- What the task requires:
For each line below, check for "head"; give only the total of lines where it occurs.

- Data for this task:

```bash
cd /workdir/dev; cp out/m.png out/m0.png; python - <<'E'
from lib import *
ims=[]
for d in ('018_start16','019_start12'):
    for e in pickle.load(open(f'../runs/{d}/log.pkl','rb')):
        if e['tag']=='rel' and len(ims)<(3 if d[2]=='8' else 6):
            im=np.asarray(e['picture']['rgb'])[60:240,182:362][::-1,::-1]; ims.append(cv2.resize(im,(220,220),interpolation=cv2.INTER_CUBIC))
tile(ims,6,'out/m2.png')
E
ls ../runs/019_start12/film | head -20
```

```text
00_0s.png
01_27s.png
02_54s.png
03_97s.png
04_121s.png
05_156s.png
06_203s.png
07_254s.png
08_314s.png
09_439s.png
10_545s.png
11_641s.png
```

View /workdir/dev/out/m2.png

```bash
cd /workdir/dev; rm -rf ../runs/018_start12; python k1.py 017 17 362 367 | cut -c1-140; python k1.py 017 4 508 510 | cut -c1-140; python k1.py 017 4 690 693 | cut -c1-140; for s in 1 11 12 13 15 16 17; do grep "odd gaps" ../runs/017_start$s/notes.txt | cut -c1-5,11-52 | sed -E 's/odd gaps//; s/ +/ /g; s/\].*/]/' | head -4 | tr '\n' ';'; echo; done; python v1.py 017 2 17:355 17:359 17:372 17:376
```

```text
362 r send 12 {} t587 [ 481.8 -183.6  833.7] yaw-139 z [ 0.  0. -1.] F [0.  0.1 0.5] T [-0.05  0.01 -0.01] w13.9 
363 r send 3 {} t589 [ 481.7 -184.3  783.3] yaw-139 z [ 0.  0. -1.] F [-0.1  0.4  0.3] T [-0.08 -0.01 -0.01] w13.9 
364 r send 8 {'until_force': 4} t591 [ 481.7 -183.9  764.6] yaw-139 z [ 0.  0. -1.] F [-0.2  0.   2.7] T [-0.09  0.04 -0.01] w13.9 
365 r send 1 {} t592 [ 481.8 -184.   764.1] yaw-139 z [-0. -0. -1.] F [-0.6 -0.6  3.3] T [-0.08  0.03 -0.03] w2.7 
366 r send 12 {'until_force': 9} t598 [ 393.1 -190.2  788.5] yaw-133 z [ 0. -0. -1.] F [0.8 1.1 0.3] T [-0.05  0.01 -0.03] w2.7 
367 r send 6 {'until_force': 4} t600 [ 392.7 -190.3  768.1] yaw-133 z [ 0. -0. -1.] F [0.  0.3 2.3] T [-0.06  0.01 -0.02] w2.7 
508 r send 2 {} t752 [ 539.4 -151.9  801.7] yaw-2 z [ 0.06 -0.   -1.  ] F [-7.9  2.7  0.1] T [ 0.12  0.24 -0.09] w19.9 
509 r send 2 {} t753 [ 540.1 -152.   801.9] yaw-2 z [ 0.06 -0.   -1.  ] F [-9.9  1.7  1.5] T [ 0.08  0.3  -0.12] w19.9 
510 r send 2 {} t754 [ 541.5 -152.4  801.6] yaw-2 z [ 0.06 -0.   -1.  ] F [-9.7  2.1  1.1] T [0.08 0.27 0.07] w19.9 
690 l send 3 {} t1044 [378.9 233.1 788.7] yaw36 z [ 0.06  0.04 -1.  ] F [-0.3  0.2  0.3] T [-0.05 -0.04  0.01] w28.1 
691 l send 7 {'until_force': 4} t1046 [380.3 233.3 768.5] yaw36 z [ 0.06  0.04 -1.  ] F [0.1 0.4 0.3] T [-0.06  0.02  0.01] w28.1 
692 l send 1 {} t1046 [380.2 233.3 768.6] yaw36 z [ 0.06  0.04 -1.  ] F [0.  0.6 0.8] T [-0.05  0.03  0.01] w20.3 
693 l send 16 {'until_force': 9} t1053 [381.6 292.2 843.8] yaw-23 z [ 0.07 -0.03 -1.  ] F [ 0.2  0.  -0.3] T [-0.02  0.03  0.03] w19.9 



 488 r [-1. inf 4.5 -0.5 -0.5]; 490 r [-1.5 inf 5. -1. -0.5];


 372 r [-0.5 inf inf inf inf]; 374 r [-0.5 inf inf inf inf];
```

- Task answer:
2